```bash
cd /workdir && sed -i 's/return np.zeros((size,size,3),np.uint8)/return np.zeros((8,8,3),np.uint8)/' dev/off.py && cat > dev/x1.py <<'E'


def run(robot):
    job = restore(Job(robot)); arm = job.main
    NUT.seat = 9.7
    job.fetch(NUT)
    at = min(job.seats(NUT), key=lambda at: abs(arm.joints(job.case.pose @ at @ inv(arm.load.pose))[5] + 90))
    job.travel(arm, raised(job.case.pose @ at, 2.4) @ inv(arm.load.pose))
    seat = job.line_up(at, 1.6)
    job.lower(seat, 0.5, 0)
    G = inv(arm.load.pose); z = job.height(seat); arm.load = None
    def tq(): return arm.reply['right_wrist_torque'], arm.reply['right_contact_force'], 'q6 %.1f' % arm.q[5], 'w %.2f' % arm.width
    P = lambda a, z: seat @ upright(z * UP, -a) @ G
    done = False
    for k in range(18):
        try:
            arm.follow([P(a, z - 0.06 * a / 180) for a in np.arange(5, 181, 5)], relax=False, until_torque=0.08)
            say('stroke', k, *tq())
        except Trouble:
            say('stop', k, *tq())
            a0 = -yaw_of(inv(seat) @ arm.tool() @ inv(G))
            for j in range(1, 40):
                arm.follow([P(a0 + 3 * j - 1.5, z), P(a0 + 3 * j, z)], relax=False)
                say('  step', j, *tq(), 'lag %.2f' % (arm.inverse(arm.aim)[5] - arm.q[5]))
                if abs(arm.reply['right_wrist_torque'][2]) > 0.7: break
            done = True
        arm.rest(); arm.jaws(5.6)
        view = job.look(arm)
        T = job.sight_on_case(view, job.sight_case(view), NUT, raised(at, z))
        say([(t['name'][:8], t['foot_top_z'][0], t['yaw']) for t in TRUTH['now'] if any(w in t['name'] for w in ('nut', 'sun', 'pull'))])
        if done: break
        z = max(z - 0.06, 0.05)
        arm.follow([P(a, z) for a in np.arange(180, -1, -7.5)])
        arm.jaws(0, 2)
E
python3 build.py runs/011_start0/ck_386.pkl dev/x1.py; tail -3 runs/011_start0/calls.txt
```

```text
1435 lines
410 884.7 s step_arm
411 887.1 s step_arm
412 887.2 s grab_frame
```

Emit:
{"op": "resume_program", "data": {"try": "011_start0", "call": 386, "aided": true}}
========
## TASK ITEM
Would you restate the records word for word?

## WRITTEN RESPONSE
```bash
cd /workdir && sed -i 's/return np.zeros((size,size,3),np.uint8)/return np.zeros((8,8,3),np.uint8)/' dev/off.py && cat > dev/x1.py <<'E'


def run(robot):
    job = restore(Job(robot)); arm = job.main
    NUT.seat = 9.7
    job.fetch(NUT)
    at = min(job.seats(NUT), key=lambda at: abs(arm.joints(job.case.pose @ at @ inv(arm.load.pose))[5] + 90))
    job.travel(arm, raised(job.case.pose @ at, 2.4) @ inv(arm.load.pose))
    seat = job.line_up(at, 1.6)
    job.lower(seat, 0.5, 0)
    G = inv(arm.load.pose); z = job.height(seat); arm.load = None
    def tq(): return arm.reply['right_wrist_torque'], arm.reply['right_contact_force'], 'q6 %.1f' % arm.q[5], 'w %.2f' % arm.width
    P = lambda a, z: seat @ upright(z * UP, -a) @ G
    done = False
    for k in range(18):
        try:
            arm.follow([P(a, z - 0.06 * a / 180) for a in np.arange(5, 181, 5)], relax=False, until_torque=0.08)
            say('stroke', k, *tq())
        except Trouble:
            say('stop', k, *tq())
            a0 = -yaw_of(inv(seat) @ arm.tool() @ inv(G))
            for j in range(1, 40):
                arm.follow([P(a0 + 3 * j - 1.5, z), P(a0 + 3 * j, z)], relax=False)
                say('  step', j, *tq(), 'lag %.2f' % (arm.inverse(arm.aim)[5] - arm.q[5]))
                if abs(arm.reply['right_wrist_torque'][2]) > 0.7: break
            done = True
        arm.rest(); arm.jaws(5.6)
        view = job.look(arm)
        T = job.sight_on_case(view, job.sight_case(view), NUT, raised(at, z))
        say([(t['name'][:8], t['foot_top_z'][0], t['yaw']) for t in TRUTH['now'] if any(w in t['name'] for w in ('nut', 'sun', 'pull'))])
        if done: break
        z = max(z - 0.06, 0.05)
        arm.follow([P(a, z) for a in np.arange(180, -1, -7.5)])
        arm.jaws(0, 2)
E
python3 build.py runs/011_start0/ck_386.pkl dev/x1.py; tail -3 runs/011_start0/calls.txt
```

```text
1435 lines
410 884.7 s step_arm
411 887.1 s step_arm
412 887.2 s grab_frame
```

Emit:
{"op": "resume_program", "data": {"try": "011_start0", "call": 386, "aided": true}}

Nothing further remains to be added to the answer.